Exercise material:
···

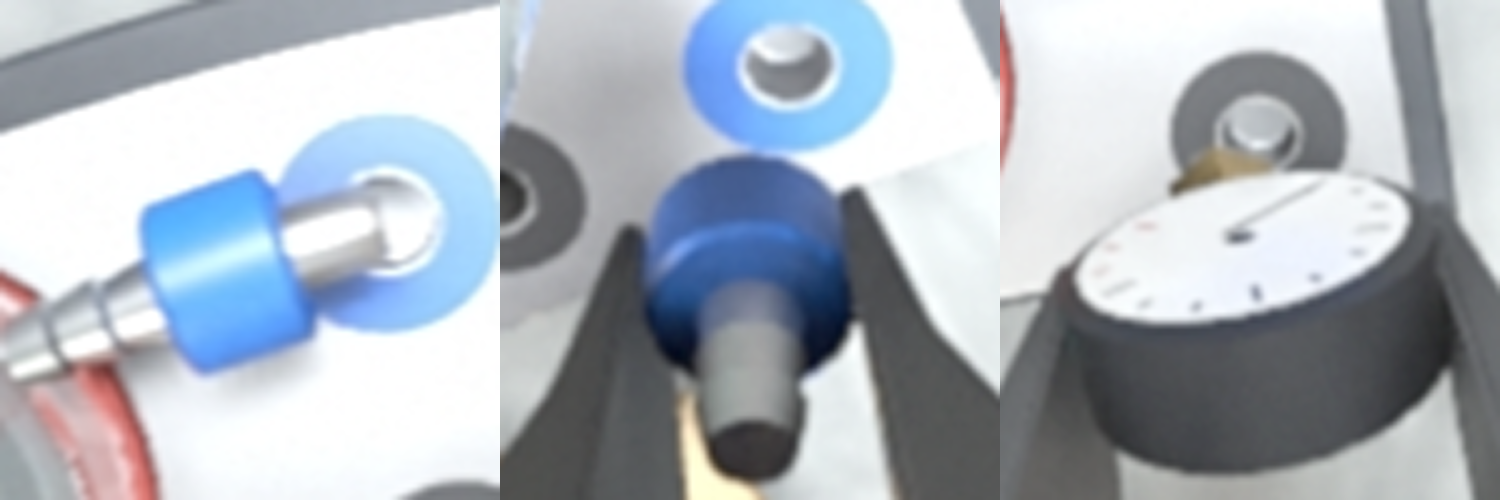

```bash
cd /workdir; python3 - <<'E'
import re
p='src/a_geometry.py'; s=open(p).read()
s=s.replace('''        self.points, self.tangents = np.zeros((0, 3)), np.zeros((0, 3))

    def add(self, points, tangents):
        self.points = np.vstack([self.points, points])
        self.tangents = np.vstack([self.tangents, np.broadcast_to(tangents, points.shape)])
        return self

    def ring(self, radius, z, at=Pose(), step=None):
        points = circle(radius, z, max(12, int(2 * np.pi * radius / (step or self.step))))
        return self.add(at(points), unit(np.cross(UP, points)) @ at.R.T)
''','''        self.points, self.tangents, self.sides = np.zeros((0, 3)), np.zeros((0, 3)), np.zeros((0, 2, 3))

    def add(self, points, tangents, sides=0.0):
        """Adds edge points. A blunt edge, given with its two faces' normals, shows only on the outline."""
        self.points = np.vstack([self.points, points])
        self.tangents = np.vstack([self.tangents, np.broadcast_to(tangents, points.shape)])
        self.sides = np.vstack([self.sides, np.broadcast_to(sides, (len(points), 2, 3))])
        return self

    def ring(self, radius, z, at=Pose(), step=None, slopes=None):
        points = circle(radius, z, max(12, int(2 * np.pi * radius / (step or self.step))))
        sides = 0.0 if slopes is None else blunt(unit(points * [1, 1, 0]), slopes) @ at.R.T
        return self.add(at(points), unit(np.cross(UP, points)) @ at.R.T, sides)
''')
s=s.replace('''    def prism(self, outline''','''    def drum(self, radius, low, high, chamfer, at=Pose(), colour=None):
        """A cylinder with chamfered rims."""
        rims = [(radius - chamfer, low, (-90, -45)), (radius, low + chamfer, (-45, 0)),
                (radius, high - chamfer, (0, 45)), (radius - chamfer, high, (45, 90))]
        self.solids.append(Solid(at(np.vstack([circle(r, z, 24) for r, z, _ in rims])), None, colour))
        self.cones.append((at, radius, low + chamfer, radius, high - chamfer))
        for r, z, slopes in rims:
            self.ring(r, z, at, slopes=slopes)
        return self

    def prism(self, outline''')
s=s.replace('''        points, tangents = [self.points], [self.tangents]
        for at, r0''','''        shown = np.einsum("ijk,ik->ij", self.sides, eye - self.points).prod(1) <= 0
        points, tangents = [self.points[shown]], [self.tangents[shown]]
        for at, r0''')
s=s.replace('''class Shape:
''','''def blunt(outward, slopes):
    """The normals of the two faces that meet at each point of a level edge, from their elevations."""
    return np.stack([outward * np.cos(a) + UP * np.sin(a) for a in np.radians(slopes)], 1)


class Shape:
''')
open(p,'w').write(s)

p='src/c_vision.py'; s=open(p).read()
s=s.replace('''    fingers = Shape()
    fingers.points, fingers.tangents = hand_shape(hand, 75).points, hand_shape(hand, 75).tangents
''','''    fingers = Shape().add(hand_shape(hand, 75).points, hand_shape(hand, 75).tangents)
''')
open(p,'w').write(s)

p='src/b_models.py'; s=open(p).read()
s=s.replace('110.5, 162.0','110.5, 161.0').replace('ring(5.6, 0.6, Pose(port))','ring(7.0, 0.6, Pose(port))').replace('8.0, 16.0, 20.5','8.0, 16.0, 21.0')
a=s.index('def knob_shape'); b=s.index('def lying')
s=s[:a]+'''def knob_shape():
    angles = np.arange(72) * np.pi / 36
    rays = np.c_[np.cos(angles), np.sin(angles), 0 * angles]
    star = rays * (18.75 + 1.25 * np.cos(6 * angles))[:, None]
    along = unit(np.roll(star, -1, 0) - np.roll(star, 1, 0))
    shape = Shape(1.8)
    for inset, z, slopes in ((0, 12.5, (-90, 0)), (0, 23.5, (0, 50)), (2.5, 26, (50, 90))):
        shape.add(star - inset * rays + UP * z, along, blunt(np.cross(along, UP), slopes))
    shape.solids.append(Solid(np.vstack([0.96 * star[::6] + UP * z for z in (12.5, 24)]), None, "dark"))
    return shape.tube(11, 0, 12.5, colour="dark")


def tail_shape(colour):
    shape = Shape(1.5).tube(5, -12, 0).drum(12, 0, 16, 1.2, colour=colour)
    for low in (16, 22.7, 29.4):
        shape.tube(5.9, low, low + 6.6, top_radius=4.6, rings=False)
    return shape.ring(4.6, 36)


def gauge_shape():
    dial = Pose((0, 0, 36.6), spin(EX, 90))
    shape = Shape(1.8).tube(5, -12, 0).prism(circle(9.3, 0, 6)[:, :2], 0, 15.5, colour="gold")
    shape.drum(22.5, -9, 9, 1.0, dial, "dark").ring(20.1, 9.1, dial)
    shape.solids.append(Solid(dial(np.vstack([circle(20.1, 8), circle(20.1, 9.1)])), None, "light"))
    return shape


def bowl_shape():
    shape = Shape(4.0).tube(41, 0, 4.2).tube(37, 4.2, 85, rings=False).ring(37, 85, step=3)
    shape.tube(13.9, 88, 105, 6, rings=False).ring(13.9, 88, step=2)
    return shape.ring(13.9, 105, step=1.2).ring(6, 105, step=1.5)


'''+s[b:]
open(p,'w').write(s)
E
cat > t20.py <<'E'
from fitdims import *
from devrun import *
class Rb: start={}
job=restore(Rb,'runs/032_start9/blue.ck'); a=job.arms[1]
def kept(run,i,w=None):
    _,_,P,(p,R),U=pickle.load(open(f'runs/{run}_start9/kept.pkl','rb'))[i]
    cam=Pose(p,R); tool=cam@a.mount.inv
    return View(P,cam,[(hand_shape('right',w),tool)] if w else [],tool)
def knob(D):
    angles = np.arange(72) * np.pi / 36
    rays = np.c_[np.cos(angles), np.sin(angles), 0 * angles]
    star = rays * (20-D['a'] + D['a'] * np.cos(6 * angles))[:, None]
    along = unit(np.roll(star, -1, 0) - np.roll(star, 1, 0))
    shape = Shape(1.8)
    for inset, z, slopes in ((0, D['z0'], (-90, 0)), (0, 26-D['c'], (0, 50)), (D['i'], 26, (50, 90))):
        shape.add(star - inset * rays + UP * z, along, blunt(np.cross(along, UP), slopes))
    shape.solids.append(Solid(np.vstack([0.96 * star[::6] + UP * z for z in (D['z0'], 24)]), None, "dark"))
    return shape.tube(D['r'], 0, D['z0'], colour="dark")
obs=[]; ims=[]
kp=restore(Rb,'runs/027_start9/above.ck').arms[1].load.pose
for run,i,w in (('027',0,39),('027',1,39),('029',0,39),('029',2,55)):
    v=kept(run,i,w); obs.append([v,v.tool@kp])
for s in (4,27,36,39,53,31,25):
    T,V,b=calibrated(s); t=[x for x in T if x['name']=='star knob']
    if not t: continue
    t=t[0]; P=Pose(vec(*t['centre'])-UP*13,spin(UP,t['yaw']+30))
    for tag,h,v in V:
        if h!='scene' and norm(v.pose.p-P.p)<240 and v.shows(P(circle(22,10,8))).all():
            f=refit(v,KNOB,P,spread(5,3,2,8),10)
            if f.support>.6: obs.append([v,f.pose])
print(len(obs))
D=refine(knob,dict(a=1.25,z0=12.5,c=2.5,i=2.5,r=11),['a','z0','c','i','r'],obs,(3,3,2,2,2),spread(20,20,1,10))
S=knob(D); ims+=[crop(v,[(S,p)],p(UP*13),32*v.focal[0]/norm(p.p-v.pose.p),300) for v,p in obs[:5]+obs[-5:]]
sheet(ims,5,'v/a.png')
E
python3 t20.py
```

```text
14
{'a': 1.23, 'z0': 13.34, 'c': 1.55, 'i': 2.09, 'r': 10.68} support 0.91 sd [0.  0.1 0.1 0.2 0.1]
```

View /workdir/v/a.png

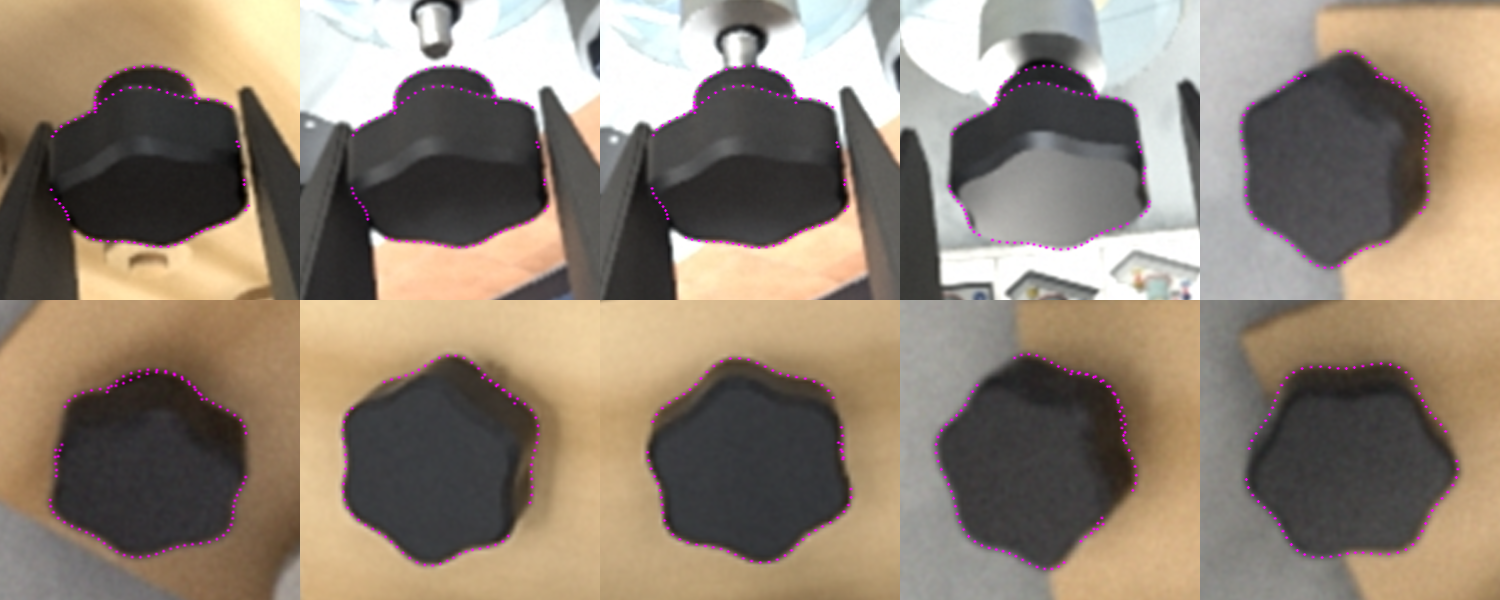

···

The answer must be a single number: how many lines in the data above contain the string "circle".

6